La procura di Viterbo

Stupro nel bosco, chiusa l’inchiesta.

Cinque avvisi di conclusione delle indagini. Finisce così l’inchiesta sulla presunta violenza sessuale di due minorenni a Montefiascone.

Dopo il no del Riesame all’arresto dei cinque ventenni indagati, la procura non è stata ferma. Il pm Fabrizio Tucci ha fatto notificare l’avviso di conclusione delle indagini ai quattro giovani di Acquapendente e all’unico di Onano, accusati di aver violentato una 17enne russa e una 16enne norvegese.

Se la procura non ha ottenuto il carcere, sicuramente vuole il processo. Il prossimo passo sarà la richiesta di rinvio a giudizio e la fissazione dell’udienza preliminare. Ma c’è ancora tempo.

La difesa ha venti giorni per depositare memorie o chiedere interrogatori. Cosa che quasi sicuramente non farà, a meno che dal fascicolo del magistrato non spuntino documenti finora sconosciuti agli avvocati Angelo Sodani e Giandomenico Caiazza.

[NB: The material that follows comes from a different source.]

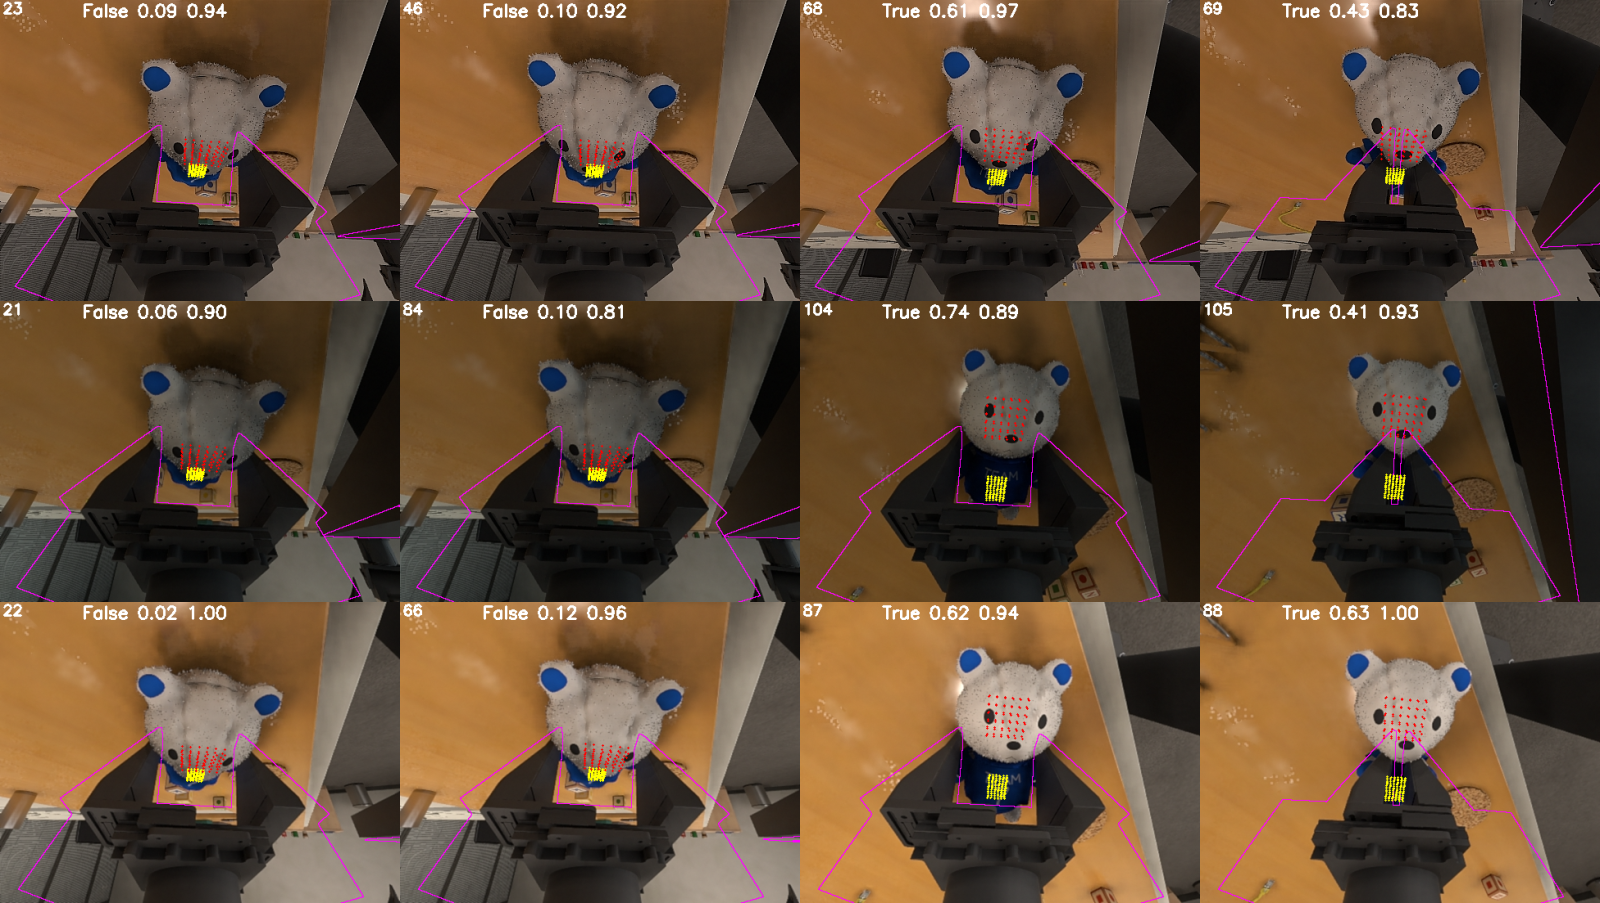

L’unico accertamento in sospeso era quello sulle tracce biologiche trovate nell’auto in cui sarebbe avvenuta la violenza. Tra le carte che andranno a richiedere in procura oggi, gli avvocati troveranno sicuramente l’esito di quei controlli, insieme a tutto il materiale finora raccolto dagli inquirenti. Compresa la perizia sui messaggi Facebook inviati dalle due ragazze ai loro amici in Russia e Norvegia.

Per gli investigatori, era lì la prova regina dello stupro. E’ in quei messaggi che la 17enne racconta agli amici di essere stata violentata.
Era l’alba del 30 settembre.

Lei e l’amica, entrambe in Italia in vacanza studio, passano la serata in discoteca. Per tornare a casa, chiedono un passaggio ai cinque ventenni dell’alta Tuscia, conosciuti quella sera. Ma a Montefiascone, i ragazzi fermano la macchina. Uno si apparta con la 16enne, gli altri con la 17enne. E in quel boschetto restano per tre lunghe ore, fino alle 8 del mattino.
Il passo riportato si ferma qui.